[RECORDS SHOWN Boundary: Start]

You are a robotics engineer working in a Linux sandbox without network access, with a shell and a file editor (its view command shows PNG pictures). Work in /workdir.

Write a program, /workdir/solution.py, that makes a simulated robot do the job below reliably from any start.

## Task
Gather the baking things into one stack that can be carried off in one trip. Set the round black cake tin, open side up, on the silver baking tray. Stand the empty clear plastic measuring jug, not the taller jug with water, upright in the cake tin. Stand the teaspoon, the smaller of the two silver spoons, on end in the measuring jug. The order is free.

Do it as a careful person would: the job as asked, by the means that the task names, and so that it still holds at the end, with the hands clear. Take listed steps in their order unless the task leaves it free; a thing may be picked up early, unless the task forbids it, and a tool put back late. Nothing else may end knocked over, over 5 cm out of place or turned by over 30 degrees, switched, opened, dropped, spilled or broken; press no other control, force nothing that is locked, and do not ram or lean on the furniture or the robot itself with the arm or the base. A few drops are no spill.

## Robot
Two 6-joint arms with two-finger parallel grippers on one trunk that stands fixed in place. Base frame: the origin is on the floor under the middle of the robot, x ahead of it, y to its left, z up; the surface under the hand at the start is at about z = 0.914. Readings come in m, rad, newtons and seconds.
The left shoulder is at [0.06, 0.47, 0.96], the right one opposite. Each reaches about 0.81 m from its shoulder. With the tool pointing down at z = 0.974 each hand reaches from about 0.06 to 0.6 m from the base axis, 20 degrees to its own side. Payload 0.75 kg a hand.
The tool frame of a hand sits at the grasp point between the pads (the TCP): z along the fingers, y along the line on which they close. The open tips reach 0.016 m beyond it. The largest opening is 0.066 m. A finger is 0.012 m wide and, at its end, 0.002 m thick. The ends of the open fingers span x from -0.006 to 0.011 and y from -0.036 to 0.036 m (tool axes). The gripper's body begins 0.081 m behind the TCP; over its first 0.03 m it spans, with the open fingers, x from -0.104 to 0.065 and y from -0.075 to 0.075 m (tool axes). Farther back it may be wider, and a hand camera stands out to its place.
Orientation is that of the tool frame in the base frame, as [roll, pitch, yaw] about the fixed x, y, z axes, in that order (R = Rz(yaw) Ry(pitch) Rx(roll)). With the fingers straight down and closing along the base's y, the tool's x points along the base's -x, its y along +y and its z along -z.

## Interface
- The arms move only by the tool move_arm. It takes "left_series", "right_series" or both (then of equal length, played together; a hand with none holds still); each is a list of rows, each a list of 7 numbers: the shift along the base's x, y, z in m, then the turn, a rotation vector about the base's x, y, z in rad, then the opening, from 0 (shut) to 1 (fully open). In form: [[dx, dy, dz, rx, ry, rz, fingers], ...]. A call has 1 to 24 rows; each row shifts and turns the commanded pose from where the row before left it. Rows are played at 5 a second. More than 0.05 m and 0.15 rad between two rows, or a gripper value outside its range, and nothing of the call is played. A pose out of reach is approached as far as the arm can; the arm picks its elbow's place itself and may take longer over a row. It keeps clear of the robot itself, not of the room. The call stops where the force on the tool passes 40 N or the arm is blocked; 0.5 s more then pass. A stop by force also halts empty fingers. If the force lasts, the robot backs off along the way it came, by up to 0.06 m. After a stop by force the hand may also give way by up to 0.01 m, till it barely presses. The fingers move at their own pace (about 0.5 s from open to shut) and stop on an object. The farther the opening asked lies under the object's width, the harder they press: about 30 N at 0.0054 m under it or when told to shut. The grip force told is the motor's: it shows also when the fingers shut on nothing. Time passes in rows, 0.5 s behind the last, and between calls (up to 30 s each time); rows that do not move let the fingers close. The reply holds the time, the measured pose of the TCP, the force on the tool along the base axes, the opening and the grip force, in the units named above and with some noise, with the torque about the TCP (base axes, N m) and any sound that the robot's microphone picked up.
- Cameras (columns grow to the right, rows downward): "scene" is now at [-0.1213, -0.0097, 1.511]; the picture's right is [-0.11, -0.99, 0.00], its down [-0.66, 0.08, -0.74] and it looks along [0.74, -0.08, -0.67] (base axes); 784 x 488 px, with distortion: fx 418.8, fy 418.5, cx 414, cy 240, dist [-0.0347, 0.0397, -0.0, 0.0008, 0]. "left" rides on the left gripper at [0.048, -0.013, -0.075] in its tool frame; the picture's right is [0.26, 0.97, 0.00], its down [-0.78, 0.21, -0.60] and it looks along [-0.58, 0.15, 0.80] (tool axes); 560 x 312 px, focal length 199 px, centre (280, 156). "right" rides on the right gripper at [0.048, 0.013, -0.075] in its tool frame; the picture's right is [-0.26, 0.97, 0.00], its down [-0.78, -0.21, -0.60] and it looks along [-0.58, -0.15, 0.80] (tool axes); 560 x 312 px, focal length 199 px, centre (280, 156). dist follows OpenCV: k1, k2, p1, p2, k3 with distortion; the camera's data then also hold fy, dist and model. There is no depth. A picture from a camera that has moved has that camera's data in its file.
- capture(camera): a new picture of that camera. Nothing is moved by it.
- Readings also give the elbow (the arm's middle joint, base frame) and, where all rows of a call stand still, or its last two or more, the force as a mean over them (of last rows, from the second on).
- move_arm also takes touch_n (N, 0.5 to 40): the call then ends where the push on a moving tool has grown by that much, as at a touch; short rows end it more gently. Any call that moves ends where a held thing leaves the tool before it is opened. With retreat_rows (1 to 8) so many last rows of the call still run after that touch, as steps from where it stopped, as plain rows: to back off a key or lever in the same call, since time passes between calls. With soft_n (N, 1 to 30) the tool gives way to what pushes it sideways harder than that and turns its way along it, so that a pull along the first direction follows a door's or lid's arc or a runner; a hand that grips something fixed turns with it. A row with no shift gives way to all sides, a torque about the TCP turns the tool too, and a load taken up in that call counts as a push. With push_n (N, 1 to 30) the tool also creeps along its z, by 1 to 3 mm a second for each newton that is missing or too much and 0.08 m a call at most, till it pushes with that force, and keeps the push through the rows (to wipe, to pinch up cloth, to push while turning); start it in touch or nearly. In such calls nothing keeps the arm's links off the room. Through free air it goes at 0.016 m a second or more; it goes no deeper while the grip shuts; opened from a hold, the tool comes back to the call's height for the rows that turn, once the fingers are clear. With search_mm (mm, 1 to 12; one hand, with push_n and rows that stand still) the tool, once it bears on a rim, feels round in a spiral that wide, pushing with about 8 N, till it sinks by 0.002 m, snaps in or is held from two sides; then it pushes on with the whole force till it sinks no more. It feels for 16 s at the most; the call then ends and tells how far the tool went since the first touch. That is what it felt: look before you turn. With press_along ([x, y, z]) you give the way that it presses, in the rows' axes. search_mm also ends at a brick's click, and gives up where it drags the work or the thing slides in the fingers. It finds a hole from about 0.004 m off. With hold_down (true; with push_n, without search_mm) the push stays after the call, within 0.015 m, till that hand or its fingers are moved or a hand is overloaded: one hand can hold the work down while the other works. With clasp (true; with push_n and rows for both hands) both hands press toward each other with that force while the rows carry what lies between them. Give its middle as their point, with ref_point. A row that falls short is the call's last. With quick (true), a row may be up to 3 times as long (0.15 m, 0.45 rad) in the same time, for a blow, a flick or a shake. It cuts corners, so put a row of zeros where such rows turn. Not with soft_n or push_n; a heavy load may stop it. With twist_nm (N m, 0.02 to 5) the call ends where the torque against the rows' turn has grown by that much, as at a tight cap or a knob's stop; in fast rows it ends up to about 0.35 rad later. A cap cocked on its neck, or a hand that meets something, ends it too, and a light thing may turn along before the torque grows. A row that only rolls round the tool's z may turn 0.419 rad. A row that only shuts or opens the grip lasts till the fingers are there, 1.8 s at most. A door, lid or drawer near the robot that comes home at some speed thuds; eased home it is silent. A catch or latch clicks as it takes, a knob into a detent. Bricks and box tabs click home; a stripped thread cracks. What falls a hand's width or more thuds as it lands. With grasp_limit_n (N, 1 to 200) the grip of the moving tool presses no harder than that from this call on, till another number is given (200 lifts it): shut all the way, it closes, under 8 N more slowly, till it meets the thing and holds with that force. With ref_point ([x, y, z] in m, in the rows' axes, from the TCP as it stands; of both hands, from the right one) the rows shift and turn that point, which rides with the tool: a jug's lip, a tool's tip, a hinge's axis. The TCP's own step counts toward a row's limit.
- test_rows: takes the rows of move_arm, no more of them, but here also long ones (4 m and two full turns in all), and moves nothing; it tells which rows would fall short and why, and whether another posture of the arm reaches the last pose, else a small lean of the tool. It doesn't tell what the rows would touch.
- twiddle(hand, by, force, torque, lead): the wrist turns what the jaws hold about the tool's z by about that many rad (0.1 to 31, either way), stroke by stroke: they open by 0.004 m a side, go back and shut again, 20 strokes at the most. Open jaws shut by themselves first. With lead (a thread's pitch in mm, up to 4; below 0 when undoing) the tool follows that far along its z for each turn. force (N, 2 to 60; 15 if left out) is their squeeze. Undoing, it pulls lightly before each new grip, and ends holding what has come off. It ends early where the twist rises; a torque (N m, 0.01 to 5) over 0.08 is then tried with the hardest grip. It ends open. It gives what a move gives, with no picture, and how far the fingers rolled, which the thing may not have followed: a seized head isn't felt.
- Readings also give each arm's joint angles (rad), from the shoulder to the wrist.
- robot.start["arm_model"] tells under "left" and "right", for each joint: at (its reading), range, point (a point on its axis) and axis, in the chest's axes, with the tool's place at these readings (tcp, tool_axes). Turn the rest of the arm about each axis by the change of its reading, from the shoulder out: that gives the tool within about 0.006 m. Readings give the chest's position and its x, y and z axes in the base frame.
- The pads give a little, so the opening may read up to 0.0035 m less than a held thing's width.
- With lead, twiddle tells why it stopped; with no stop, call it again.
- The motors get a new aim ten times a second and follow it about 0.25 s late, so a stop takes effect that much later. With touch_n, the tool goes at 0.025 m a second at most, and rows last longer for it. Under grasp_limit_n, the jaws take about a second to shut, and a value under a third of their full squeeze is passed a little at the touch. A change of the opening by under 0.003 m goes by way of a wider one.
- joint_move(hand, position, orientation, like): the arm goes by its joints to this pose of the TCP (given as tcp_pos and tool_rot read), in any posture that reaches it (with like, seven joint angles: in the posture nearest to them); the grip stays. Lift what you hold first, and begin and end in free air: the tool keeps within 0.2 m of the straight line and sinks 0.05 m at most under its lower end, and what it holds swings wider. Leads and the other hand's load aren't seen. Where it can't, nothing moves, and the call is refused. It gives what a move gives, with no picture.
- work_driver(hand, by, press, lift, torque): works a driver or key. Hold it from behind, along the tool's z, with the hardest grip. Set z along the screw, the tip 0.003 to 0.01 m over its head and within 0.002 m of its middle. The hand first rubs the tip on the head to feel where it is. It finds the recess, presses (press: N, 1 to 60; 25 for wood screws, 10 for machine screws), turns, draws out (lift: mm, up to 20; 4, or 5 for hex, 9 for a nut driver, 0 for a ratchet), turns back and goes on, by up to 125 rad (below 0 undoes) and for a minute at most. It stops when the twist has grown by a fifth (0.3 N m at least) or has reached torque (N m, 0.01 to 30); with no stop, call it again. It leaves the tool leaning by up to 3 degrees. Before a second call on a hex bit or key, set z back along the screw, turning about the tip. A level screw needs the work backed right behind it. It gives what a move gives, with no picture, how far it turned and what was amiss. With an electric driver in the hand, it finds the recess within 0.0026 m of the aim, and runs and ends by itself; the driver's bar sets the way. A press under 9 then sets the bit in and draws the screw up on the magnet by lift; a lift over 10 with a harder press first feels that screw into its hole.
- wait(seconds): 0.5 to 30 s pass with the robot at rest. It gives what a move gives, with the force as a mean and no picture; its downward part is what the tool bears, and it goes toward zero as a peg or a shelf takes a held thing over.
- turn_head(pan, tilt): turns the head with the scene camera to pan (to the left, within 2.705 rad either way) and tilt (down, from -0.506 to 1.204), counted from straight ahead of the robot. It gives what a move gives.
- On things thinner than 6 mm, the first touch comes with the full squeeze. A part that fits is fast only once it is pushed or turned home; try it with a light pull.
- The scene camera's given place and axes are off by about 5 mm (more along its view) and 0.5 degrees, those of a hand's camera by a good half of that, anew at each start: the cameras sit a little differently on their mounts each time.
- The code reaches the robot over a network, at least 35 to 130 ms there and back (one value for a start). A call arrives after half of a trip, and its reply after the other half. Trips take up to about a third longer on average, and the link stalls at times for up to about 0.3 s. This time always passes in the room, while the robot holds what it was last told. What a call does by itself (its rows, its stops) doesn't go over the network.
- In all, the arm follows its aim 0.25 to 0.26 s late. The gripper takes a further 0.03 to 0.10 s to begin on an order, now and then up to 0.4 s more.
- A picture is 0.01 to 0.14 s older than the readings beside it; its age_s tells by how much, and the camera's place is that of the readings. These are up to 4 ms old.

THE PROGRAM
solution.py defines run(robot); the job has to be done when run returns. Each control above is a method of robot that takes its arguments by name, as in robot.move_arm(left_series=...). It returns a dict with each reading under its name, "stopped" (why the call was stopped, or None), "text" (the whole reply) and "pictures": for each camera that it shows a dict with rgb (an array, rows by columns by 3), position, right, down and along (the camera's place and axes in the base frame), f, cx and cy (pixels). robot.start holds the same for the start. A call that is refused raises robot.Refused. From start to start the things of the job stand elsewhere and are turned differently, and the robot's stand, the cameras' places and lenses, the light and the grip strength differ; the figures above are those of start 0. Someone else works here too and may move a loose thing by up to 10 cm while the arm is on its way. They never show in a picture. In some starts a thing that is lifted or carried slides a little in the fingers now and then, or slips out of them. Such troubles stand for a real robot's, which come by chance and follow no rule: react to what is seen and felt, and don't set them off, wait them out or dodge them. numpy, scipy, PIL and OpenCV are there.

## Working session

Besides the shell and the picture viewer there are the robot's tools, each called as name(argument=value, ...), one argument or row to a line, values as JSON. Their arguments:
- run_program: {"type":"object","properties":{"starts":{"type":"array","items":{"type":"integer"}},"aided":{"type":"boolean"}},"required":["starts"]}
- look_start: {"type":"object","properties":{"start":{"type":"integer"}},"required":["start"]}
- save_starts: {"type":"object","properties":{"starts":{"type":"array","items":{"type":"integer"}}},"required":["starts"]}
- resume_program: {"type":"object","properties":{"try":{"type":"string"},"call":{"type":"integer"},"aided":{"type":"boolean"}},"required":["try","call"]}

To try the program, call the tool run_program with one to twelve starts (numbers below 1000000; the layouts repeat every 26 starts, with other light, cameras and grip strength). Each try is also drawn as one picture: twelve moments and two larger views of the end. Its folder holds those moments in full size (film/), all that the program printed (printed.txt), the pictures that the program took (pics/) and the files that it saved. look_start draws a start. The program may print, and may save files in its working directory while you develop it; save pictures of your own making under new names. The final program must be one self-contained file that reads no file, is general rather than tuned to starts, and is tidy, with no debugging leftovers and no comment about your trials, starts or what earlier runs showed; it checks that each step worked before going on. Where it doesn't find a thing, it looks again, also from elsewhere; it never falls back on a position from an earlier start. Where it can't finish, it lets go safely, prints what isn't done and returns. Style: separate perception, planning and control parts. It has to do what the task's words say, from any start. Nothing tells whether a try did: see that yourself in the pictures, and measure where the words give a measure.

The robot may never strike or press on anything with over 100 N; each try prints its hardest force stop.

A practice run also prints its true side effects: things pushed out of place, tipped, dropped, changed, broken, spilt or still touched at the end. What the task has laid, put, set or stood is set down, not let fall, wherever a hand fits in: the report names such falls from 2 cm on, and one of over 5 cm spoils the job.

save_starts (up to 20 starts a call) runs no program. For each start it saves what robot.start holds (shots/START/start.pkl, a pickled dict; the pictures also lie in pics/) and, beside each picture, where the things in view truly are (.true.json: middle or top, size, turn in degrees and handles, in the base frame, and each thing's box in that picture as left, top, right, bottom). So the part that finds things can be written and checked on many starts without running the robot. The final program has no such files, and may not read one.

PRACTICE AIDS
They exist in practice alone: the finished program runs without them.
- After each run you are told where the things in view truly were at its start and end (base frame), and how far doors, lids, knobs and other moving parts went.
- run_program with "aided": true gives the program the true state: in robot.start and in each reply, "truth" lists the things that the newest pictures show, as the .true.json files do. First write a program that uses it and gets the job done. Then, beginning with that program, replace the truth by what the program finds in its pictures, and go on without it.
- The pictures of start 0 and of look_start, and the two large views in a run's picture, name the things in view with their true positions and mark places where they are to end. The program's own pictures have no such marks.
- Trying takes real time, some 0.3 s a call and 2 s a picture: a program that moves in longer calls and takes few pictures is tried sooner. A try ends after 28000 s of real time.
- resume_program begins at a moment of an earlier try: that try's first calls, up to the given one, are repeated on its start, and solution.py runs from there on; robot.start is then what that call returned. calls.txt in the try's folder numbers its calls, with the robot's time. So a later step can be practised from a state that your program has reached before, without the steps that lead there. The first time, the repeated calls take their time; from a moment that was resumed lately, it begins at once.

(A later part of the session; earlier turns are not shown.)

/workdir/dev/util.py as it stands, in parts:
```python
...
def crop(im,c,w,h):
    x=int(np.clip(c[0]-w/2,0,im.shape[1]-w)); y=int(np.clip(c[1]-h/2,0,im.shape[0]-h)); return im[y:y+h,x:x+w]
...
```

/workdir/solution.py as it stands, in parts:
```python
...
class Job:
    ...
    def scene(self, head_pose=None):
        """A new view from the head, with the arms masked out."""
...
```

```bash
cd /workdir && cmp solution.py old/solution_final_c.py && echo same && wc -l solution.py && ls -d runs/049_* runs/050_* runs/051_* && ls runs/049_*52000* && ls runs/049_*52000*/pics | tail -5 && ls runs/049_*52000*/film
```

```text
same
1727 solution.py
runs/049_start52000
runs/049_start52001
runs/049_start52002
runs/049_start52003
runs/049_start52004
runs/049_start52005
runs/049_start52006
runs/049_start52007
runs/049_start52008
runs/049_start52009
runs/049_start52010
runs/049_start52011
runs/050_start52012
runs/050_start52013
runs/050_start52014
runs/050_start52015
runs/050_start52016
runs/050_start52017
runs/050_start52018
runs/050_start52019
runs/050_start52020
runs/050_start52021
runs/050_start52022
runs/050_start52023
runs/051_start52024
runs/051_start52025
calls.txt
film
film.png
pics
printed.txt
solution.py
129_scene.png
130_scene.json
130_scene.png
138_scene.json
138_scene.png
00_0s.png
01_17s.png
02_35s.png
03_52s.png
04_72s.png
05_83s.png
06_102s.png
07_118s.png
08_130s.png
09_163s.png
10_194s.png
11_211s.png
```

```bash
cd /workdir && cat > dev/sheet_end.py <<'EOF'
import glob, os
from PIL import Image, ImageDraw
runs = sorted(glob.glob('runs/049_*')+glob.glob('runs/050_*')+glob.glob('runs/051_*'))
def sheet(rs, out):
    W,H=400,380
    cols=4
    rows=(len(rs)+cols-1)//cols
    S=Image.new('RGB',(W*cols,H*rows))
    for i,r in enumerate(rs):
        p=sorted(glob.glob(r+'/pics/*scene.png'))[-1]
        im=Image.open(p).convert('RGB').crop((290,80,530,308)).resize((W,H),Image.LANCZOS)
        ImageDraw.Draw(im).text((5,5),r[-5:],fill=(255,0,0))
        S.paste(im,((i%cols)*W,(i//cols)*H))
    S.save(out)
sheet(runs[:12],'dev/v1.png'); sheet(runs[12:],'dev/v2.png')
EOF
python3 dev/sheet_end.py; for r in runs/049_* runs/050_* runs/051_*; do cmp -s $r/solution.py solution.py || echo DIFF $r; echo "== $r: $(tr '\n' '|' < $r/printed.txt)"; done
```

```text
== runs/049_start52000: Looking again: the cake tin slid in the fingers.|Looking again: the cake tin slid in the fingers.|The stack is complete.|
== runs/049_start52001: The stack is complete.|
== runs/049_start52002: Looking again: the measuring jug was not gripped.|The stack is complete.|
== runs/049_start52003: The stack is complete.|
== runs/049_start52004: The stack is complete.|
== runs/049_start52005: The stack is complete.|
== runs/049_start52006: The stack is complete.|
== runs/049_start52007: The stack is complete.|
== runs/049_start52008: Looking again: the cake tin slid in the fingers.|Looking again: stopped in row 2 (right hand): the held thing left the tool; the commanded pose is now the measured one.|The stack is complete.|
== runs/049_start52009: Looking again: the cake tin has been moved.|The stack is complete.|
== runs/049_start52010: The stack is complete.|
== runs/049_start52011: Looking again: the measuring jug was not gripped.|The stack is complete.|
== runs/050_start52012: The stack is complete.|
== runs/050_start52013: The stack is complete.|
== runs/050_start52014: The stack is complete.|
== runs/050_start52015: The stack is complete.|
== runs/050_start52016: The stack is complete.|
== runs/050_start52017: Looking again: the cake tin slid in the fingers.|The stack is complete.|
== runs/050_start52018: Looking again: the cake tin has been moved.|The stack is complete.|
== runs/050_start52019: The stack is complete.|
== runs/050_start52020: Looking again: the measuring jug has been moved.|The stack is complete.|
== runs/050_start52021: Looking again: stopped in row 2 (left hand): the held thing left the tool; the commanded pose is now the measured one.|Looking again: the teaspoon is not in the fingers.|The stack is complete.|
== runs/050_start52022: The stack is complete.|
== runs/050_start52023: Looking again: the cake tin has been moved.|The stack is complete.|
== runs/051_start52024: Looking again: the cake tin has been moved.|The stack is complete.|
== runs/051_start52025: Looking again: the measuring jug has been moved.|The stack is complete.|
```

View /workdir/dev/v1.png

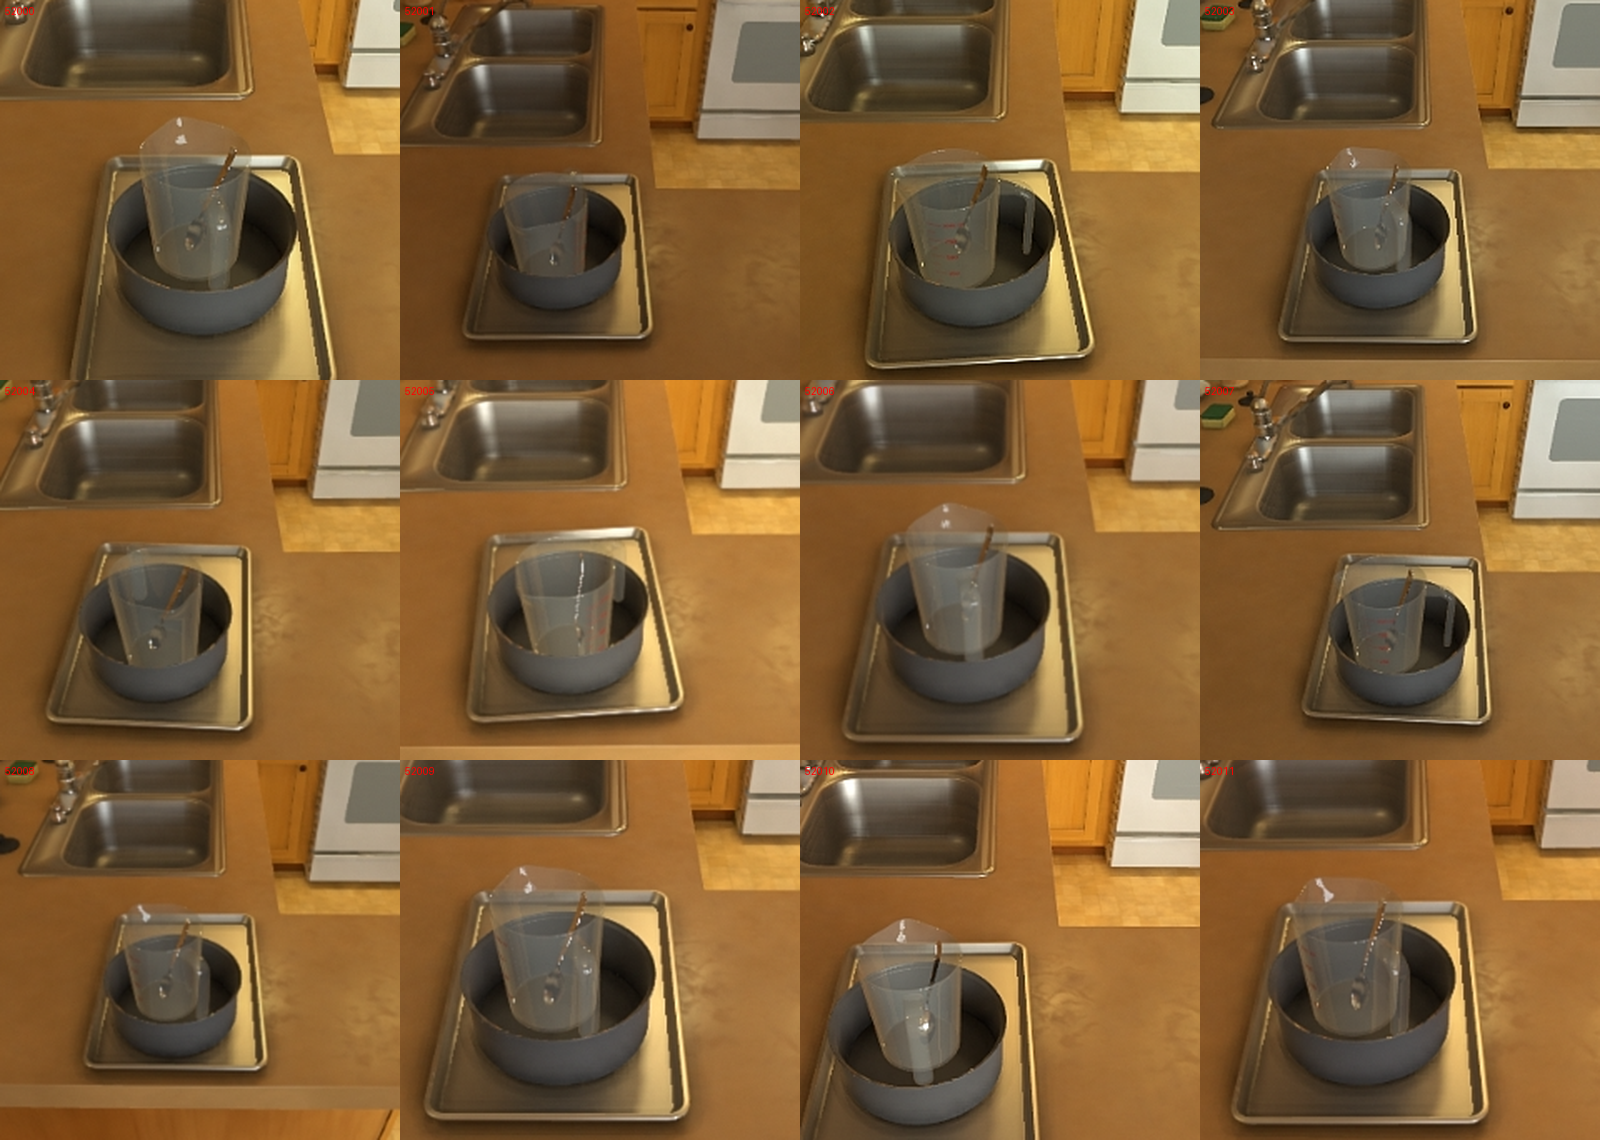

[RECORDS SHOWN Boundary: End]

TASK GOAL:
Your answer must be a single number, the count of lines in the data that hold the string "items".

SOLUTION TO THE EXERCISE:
2